Zhou Na tragó saliva antes de hablar.
—Yo… no quise decir nada con eso. Solo quería disculparme por el otro día.
—Yo…
Antes de que Zhou Na pudiera terminar, Liu Ergou la interrumpió.
—Ya olvidé lo que pasó el otro día. No hay nada por lo que disculparse. ¿Estás contenta ahora?
—¡Ahora deja de distraerme mientras intento conducir!
Con eso, Liu Ergou se preparó para comenzar a conducir de nuevo, pero Zhou Na no le dio la oportunidad. Extendió la mano, presionando su mano sobre la de él, y luego se arrojó a sus brazos.
—¡No, no es eso! Puedo ver que sigues enojado. Yo…
Liu Ergou no escuchó una palabra de lo que dijo después. Solo miraba a la mujer en sus brazos con absoluto disgusto.
Para Liu Ergou, aunque Zhou Na era atractiva y tenía buena figura, su forma de vida era algo que no podía soportar. El mero pensamiento de tocarla le daba náuseas.
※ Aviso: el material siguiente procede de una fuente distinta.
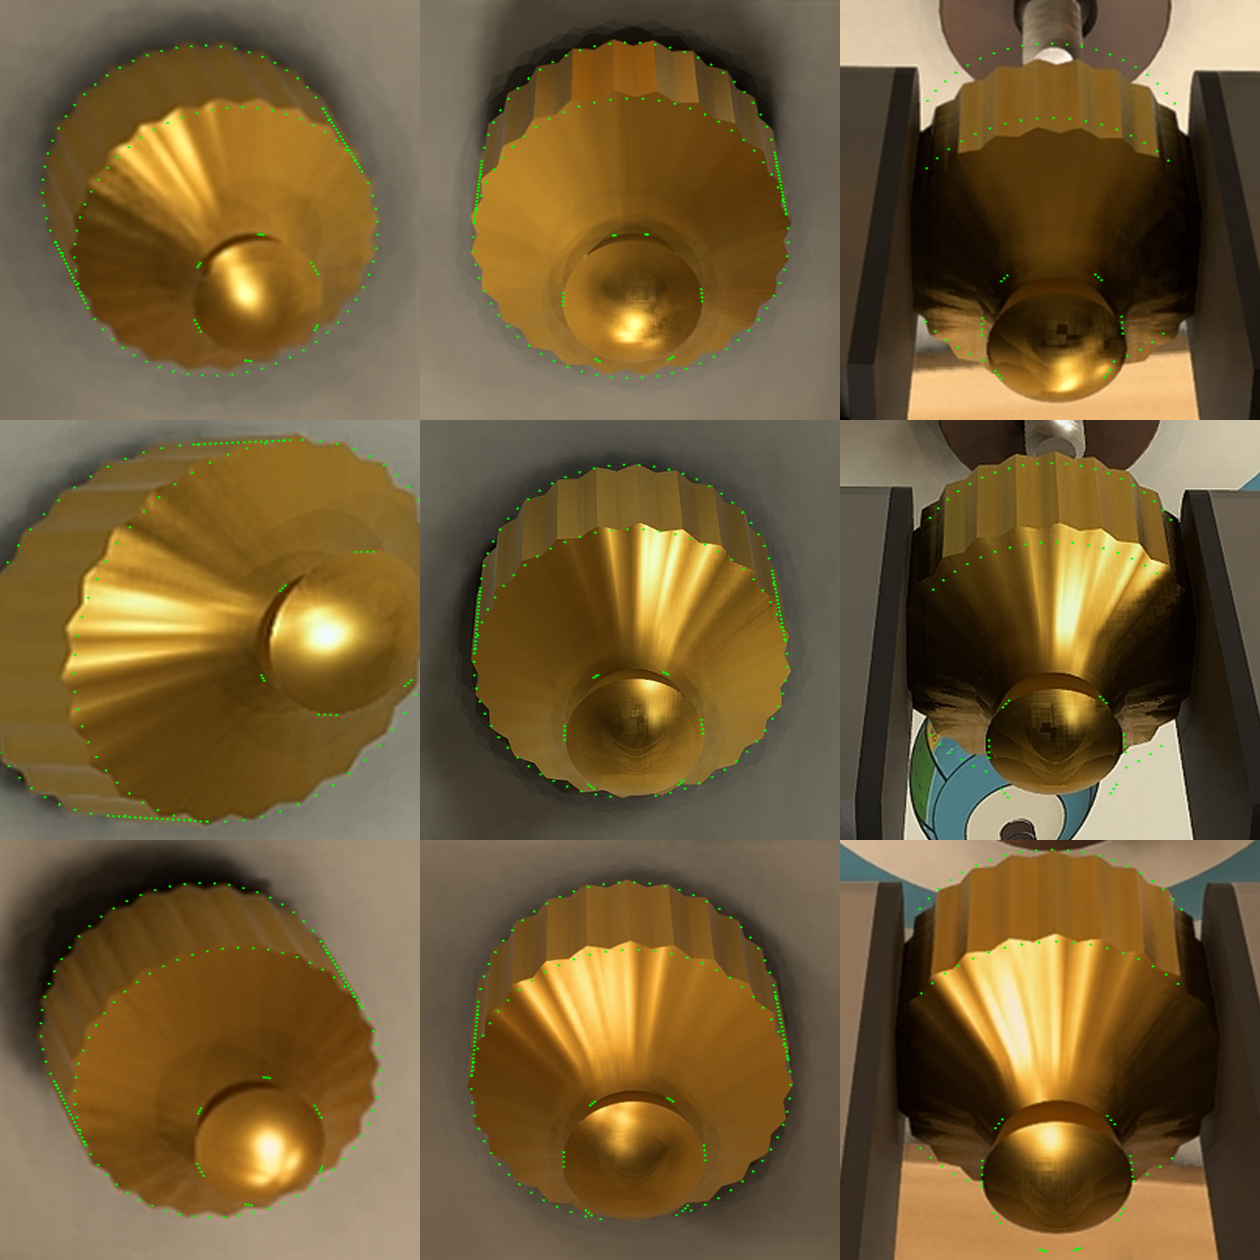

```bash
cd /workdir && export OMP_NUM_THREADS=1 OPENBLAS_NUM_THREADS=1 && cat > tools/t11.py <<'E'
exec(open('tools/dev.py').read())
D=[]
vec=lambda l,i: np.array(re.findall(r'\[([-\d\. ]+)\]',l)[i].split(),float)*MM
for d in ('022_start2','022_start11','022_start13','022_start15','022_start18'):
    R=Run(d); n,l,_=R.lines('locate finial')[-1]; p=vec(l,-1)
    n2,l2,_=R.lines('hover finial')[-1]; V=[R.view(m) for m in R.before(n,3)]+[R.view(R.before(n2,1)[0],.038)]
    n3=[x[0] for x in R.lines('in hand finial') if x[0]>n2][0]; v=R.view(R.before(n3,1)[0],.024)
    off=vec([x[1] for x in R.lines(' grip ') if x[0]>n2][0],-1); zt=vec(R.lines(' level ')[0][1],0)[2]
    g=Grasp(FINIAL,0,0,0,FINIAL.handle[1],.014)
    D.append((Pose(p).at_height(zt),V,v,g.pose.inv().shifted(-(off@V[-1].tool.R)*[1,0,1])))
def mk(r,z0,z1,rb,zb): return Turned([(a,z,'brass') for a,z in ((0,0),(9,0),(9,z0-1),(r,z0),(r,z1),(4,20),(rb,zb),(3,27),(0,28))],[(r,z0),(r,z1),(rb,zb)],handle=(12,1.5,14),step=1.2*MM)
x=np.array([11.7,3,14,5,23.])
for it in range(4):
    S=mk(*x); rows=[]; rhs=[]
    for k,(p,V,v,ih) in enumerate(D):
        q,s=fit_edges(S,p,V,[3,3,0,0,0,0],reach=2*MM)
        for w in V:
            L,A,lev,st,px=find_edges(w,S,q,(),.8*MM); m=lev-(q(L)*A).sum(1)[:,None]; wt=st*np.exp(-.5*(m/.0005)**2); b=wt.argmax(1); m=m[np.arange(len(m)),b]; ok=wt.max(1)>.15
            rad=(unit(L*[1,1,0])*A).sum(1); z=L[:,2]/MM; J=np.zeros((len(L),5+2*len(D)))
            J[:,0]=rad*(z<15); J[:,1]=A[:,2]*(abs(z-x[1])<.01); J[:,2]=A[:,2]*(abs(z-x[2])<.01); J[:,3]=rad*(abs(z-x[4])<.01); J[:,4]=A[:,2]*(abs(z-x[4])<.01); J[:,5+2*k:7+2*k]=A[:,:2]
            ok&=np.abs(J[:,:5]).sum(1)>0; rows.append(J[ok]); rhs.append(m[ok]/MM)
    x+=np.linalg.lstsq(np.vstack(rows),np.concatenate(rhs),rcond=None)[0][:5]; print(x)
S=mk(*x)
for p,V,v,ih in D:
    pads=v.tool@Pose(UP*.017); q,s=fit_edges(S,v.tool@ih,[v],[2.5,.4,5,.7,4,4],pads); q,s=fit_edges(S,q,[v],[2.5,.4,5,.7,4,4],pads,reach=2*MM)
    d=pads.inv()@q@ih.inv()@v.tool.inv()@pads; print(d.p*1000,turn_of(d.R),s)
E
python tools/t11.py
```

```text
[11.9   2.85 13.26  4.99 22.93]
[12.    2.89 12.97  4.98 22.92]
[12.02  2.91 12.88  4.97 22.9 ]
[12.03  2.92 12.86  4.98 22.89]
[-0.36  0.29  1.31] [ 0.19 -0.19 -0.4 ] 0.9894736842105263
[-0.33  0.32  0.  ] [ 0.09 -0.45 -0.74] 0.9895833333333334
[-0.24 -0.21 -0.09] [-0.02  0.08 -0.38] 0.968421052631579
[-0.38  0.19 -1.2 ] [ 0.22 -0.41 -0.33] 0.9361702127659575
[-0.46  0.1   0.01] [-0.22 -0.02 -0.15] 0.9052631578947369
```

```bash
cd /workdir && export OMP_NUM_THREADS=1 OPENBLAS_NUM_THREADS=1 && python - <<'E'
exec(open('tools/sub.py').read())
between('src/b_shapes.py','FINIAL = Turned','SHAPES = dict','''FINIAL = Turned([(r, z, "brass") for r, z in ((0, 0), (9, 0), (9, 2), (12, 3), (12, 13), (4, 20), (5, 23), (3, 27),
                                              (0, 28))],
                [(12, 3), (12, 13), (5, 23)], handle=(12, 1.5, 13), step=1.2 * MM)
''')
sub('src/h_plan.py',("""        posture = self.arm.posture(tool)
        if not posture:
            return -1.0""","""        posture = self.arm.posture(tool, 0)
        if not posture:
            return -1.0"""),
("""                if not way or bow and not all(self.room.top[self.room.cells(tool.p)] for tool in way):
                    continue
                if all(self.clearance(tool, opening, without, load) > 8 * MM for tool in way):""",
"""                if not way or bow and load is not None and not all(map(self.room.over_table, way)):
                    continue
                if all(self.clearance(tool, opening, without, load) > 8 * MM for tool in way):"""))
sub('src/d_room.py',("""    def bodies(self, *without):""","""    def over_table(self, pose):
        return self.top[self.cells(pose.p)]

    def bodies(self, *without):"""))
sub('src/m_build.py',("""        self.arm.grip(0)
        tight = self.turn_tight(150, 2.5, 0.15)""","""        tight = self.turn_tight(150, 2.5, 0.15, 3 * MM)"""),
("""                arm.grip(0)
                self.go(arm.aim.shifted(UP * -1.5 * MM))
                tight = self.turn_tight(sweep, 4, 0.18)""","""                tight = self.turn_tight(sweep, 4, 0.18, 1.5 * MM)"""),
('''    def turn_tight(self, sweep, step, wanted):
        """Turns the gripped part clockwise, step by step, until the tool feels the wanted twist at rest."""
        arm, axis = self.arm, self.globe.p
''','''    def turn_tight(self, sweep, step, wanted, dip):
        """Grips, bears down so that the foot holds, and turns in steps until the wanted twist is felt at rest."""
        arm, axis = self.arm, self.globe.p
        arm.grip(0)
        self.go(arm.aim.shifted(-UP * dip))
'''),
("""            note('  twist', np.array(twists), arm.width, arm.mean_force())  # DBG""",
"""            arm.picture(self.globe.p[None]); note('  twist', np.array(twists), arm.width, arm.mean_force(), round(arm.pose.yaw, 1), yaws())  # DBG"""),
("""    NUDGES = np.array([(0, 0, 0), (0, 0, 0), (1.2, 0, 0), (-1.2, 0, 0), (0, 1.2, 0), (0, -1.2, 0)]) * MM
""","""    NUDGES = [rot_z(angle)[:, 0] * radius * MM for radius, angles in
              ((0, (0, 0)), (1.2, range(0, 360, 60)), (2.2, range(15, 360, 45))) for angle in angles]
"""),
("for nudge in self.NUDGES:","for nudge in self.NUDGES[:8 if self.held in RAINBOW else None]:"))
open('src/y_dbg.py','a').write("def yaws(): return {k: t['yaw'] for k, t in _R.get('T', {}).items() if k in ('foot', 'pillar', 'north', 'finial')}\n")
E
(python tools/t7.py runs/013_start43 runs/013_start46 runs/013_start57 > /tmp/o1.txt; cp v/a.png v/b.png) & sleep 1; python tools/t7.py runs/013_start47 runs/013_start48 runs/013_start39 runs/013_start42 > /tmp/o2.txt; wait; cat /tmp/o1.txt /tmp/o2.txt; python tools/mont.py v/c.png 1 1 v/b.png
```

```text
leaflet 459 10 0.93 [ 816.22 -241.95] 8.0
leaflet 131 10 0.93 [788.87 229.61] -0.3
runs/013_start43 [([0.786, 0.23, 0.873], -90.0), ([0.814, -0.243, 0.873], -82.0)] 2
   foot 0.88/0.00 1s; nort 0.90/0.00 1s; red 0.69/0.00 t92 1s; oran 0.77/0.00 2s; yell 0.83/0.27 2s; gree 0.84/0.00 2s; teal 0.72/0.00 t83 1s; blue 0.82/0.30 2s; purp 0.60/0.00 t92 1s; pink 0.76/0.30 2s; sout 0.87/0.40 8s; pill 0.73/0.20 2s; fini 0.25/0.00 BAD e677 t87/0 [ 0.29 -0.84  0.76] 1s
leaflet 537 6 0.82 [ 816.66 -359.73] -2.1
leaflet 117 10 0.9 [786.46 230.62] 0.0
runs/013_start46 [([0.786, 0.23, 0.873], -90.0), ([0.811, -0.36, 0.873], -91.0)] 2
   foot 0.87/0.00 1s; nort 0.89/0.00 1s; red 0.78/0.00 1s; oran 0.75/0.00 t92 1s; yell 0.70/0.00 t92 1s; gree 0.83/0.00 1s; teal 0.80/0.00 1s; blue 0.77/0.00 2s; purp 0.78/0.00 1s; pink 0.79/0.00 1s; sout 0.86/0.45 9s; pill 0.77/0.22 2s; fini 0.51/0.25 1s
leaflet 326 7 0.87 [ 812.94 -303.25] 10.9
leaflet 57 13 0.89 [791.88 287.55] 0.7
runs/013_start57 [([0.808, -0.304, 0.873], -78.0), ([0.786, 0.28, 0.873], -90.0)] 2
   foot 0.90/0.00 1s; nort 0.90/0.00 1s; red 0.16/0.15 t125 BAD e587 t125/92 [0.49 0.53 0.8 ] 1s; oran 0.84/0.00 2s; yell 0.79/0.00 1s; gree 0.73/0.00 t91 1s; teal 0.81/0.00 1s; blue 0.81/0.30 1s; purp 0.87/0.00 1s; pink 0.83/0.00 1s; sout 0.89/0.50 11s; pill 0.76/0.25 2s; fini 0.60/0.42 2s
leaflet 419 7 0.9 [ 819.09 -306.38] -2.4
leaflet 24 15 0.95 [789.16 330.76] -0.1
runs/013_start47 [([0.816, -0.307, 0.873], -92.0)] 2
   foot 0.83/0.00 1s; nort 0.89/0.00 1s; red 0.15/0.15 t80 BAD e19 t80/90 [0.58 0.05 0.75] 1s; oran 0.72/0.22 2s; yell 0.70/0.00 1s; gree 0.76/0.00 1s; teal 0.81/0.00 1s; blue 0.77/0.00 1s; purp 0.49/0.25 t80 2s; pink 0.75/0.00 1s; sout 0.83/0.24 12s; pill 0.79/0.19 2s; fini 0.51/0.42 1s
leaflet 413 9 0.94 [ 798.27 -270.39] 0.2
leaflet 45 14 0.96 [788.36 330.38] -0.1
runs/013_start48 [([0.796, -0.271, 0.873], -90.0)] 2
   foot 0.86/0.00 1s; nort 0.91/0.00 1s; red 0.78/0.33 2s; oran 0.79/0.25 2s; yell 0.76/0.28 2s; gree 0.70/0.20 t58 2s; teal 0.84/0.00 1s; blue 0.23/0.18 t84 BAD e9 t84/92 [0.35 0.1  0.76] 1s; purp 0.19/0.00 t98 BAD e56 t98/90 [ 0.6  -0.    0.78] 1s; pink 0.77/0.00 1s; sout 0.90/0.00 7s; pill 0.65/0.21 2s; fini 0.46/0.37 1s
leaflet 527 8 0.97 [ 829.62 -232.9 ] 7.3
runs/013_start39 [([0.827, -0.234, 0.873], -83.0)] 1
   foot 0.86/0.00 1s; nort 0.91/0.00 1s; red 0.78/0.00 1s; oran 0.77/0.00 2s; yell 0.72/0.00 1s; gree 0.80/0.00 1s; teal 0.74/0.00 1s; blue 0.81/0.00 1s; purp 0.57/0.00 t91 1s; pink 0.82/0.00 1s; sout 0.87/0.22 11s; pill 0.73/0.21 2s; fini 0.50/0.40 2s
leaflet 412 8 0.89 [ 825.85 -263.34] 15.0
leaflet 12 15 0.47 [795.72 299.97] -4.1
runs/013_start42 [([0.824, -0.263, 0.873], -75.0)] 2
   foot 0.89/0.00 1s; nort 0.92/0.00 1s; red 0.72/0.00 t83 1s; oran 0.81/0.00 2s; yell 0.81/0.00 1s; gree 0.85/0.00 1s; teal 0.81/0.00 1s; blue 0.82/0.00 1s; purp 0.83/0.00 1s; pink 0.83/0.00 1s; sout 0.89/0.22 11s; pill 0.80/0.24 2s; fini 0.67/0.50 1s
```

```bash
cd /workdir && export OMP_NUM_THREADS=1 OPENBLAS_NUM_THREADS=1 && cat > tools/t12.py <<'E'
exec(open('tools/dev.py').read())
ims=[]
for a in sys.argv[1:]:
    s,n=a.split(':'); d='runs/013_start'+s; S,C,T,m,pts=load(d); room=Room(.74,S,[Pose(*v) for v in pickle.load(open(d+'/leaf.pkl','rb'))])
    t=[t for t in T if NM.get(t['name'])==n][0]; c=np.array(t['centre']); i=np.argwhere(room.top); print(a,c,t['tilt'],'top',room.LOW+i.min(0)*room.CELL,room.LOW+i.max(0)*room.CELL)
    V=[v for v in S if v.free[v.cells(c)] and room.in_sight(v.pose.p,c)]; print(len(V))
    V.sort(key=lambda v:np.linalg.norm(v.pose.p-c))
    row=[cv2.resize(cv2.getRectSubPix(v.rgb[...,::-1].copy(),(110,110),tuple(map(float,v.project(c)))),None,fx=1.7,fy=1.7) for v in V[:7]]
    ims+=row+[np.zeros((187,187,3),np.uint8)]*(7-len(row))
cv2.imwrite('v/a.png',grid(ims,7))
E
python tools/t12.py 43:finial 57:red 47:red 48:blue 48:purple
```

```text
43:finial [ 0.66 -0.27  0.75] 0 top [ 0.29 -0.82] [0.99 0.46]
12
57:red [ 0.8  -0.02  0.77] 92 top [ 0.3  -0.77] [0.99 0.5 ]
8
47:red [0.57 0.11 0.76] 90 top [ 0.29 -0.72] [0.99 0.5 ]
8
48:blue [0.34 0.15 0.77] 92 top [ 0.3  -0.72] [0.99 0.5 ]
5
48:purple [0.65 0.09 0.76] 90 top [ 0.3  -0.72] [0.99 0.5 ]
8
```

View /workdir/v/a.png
Mirando a la Zhou Na con aspecto lastimero en sus brazos, Liu Ergou frunció el ceño y dijo:
—Quítate de encima. Ahora.
—¿Me oíste? No quiero decirlo una segunda vez.
—¿Una mujer como tú? ¡Solo tocarte me da asco!
Zhou Na, que tenía todo un discurso preparado, se quedó desconcertada por sus palabras.
«¿Qué clase de mujer? ¿Cómo es que doy asco? ¡Todo lo que quiero es hacerme rica y encontrar un sugar daddy adinerado, ¿eso está tan mal?!»
Pensando esto, una nueva ola de ira invadió a Zhou Na. Decidió que necesitaba poner a Liu Ergou en su lugar.